Ways to Fill and Fold a Crepe:
Blintz- spread filling in center and roll, serve with crepe edge down
Half moon- spread filling over half of crepe, fold remaining half over filling
Triangle- same as half moon, only fold half moon shape in half again


Crepe Recipe: For a savory crepe, omit the sugar. For a sweetened dessert crepe, add sugar!
2 large eggs
2 Tablespoons canola oil
1 cup flour
1 1/3 cups milk
½ teaspoon salt
3 Tablespoons sugar (omit for savory crepes)
Combine all ingredients in a blender or food processor just a few seconds until combined and smooth, or whisk by hand until there are no lumps. Let sit in refrigerator for a few minutes or up to 2 days, so let it thicken a little, remixing just slightly when ready to use. Heat a nonstick skillet to medium heat for about 3 minutes. Butter pan. When butter stops sizzling, lift pan of the heat, at an angle while pouring 1/8-1/4 cup of batter (depending on size of crepes you desire) into pan and use a circular motion to help spread the batter into a circular shape. Place pan back on heat and cook until edges are set and you can run a spatula under it, about 30 or so seconds. Flip crepe and cook another 20-30 seconds. Remove crepe from pan and either keep warm in the oven or cool to room temperature.

Savory Crepe fillings:
Any meat (deli or cooked and diced) or cheeses.
Soft cheeses and fresh herbs such as goat cheese and chives or fresh mozzarella and basil.
Chopped and steamed or sauteed vegetables with soft cheeses, mushrooms, and herbs.

Sweet Crepe Fillings:
Creamy éclair type filling (see recipe below).
Nutella
Any sliced fruit or berries mixed with sugar (allow to sit for a few mins).
Spoon juice over top.
Softened vanilla ice cream topped with chocolate sauce or sauteed apples and warm caramel sauce.

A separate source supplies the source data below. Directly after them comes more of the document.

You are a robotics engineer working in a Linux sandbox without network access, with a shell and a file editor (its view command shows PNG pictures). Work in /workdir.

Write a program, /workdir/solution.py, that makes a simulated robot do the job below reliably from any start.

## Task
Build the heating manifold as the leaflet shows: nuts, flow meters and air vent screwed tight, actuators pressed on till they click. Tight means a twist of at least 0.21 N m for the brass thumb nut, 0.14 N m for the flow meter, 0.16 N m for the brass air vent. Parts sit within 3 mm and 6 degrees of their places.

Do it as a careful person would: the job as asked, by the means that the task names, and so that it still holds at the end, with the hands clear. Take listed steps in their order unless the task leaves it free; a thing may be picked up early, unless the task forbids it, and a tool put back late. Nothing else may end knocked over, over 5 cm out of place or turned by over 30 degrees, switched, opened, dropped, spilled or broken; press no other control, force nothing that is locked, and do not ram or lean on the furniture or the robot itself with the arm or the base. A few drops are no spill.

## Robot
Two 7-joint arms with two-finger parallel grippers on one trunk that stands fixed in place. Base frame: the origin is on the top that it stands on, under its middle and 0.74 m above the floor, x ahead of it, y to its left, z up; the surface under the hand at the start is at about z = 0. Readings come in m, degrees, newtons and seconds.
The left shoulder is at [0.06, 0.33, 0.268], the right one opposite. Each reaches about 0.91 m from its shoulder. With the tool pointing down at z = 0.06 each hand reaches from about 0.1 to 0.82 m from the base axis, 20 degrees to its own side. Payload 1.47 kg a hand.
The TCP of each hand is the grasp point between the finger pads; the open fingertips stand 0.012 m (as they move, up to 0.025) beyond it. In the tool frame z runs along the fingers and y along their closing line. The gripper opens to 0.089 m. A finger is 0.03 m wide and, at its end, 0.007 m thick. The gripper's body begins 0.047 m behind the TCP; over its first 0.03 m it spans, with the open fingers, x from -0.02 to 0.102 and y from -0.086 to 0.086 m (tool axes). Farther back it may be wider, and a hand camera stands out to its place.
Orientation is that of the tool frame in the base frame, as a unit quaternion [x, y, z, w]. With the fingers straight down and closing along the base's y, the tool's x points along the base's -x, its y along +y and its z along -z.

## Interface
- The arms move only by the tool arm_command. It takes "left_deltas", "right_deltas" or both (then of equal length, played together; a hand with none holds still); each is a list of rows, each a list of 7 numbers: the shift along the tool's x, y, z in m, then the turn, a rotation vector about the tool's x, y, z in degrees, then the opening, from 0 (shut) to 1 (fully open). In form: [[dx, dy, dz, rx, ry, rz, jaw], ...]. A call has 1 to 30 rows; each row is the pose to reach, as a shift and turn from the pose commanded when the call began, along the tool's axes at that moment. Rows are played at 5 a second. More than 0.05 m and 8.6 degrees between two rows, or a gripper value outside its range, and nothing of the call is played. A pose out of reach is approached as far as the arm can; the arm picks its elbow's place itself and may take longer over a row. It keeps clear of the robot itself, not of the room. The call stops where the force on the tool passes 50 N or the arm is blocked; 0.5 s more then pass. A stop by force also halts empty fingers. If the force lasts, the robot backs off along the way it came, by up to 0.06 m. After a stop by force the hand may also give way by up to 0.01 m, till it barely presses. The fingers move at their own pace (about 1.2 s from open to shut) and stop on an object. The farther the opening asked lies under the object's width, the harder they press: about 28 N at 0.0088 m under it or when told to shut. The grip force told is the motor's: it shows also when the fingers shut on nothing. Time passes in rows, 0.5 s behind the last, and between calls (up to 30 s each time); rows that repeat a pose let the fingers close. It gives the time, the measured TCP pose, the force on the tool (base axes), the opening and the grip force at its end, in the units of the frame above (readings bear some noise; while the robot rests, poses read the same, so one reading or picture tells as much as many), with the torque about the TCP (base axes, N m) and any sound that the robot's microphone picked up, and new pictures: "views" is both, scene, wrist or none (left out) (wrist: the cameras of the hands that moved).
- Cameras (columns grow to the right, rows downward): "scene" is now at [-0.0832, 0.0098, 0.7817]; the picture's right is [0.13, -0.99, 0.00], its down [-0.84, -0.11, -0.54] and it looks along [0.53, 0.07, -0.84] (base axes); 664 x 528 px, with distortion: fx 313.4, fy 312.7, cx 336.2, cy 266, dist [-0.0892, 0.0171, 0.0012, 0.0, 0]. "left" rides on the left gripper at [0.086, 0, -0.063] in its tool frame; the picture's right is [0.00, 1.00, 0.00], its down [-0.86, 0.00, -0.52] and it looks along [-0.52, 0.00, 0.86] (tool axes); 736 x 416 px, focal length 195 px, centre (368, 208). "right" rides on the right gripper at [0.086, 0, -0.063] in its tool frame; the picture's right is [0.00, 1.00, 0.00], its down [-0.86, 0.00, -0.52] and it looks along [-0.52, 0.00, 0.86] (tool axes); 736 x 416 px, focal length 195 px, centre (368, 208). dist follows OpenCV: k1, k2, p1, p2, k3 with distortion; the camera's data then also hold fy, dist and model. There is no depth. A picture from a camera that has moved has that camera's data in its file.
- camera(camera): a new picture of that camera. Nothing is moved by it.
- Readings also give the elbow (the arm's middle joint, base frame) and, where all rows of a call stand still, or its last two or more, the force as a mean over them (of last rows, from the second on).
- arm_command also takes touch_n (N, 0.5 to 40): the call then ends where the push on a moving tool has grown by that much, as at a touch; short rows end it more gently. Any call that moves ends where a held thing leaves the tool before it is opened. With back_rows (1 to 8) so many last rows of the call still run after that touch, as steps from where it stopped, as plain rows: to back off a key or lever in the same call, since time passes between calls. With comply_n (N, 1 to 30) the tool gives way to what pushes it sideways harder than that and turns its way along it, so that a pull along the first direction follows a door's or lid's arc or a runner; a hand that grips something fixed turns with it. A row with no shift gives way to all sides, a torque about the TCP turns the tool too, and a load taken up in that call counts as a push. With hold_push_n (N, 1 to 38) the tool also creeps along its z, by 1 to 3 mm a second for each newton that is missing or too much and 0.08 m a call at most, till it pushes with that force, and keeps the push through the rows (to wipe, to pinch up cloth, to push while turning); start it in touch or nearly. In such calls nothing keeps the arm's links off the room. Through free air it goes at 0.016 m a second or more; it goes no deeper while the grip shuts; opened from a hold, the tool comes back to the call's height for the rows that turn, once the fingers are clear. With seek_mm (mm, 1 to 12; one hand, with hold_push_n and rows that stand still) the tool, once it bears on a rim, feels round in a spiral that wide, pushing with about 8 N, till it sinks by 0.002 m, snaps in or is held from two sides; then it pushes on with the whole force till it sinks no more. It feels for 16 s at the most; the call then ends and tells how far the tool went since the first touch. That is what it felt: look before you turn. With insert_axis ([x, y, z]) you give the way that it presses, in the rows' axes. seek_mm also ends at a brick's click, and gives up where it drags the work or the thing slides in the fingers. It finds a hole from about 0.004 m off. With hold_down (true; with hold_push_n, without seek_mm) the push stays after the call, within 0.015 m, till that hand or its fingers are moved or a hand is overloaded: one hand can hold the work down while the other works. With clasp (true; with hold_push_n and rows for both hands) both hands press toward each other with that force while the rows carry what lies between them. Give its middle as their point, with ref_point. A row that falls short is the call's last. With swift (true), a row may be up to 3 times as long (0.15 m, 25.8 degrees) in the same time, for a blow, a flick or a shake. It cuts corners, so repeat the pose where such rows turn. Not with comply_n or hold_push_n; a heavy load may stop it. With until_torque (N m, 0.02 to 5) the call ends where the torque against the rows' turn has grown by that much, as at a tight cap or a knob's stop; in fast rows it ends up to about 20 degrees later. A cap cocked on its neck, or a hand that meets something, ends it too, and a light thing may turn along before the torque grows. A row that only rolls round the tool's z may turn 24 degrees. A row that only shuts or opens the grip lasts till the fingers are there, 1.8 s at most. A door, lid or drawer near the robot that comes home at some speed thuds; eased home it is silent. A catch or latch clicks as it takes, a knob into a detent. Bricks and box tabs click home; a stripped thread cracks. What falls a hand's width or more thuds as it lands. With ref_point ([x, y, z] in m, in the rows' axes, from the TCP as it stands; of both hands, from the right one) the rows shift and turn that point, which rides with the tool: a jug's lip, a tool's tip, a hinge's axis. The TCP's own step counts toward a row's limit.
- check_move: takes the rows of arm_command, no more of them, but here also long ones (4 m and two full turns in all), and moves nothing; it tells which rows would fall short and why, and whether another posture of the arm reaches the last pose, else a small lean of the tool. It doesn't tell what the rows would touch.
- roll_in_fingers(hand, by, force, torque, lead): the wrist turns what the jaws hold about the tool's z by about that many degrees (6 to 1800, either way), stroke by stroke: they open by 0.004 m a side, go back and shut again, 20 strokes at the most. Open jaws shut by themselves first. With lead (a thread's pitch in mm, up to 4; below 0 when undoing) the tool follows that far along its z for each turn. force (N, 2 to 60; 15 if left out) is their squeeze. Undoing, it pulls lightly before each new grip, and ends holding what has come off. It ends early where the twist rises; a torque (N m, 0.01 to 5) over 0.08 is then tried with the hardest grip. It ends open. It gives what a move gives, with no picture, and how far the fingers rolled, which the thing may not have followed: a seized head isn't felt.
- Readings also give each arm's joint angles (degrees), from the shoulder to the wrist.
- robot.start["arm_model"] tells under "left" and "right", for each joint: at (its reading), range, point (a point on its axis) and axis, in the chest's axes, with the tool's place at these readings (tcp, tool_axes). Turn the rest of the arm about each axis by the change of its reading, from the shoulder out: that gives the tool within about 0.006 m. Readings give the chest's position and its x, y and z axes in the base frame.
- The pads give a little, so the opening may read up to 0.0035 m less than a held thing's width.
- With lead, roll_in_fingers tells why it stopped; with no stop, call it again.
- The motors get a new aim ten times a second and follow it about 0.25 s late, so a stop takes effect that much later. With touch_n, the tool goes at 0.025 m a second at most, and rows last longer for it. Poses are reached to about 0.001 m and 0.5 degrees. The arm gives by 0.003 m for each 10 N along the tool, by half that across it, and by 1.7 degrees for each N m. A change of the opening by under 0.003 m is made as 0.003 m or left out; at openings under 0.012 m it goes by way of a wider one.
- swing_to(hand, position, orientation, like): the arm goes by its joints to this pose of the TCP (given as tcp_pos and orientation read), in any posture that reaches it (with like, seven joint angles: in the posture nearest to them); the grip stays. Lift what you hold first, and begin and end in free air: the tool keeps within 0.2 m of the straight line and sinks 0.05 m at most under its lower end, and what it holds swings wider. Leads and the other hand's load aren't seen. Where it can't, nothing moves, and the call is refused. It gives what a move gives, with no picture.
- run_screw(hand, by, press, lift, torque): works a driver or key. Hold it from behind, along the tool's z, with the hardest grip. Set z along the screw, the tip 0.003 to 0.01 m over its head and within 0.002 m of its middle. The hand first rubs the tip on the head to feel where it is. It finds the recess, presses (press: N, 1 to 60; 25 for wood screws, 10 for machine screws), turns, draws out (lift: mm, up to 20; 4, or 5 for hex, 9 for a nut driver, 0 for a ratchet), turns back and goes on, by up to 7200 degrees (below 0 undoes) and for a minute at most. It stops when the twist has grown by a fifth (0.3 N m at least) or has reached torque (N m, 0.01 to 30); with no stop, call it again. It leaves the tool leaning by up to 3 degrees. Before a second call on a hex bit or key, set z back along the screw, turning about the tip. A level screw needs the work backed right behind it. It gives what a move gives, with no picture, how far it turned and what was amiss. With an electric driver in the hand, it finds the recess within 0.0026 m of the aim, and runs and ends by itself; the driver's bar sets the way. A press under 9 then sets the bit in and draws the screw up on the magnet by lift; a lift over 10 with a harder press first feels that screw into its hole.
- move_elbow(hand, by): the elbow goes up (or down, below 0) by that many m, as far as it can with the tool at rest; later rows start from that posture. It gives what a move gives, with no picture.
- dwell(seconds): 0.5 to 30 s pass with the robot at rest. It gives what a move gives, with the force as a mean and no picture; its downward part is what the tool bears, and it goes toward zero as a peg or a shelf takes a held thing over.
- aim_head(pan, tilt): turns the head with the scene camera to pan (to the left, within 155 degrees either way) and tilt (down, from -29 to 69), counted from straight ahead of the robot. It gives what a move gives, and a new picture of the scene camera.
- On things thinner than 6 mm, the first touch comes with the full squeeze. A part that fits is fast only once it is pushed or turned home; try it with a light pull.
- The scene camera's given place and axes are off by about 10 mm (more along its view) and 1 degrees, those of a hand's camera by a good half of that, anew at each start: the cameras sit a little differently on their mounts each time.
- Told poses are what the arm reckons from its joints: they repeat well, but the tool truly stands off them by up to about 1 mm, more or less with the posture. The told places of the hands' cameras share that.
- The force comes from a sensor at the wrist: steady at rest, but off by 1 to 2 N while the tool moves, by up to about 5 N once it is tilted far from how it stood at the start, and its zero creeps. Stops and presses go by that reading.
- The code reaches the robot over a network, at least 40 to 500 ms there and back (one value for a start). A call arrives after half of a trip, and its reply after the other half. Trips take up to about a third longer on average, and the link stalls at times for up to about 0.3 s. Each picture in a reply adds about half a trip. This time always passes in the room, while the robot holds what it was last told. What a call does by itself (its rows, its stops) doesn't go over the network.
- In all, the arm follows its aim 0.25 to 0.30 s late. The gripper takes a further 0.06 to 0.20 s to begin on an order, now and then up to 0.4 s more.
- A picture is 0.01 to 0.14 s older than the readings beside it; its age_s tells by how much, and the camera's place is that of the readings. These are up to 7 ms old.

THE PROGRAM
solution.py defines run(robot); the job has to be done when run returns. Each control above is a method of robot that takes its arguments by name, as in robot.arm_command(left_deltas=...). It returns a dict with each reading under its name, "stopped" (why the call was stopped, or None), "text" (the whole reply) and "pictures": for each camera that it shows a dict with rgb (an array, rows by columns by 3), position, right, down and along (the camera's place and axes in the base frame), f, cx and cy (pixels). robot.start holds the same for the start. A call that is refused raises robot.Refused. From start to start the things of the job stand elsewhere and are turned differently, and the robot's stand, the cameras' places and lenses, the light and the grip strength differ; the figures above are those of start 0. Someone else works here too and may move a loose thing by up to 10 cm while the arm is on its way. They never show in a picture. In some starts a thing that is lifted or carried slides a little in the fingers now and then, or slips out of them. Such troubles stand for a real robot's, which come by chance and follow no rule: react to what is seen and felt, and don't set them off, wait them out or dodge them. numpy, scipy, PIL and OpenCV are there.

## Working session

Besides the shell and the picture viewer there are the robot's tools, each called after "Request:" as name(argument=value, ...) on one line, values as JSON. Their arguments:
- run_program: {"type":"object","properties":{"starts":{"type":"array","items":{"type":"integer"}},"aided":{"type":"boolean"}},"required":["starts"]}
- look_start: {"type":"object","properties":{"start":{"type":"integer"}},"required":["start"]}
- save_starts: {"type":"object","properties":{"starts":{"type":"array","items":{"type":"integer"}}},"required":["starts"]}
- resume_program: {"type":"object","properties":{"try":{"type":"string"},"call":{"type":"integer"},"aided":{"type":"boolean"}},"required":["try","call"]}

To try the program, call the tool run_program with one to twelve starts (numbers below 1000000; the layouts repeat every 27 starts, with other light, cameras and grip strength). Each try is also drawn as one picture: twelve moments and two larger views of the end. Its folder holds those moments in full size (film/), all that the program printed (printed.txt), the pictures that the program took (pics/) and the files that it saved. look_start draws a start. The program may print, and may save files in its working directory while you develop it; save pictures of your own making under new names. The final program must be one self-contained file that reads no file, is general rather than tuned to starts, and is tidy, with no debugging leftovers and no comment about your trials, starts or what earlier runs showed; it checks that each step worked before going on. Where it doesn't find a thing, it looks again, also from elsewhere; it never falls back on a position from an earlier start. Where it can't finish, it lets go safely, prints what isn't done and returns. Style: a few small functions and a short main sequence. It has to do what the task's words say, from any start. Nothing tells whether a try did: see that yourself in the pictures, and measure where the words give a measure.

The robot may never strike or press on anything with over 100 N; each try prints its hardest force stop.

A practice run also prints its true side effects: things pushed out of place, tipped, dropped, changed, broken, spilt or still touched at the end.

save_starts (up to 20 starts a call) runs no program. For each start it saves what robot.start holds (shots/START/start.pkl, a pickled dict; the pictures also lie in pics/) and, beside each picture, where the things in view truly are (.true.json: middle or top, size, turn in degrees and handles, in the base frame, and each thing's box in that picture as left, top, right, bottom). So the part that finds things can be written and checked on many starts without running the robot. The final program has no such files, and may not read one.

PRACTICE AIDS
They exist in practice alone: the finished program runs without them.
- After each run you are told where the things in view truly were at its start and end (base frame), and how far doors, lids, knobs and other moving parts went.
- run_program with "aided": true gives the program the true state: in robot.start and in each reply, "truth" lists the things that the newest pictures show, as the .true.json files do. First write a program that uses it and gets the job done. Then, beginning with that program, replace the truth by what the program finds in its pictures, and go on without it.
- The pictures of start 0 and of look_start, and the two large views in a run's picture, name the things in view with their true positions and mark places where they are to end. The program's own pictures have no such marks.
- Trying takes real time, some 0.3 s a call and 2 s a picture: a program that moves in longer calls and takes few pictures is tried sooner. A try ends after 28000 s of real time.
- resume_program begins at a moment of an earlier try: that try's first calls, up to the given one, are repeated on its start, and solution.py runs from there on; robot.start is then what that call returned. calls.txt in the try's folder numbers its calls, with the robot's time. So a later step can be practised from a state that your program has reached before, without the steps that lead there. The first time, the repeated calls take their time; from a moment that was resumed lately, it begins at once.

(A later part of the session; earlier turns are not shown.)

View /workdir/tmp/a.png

Sweet Crepe Cream Filling:
8 oz. cream cheese, softened
¼ cup butter (½ stick of butter), softened
¼ C. sugar
1 ½ tsp. vanilla
1 tsp. lemon rind
1 8oz. tub Cool Whip
Mix together cream cheese, butter, sugar, vanilla and lemon rind until creamy. Fold in Cool whip. Spoon a tablespoon or so of the filling down the center of crepe and roll. Top with favorite toppings such as fruit or ganache (chocolate glaze) or any of the toppings suggested above.


French Bistro Dinner Party Ideas:
Chalk board with menu written
Simple white or beige cotton table cloth, simple dishes and napkins
Bud vase with single stem rose
Votive candles
French music
Everyday type goblets
Cheese and bread tray
Dress in your favorite black turtleneck and beret!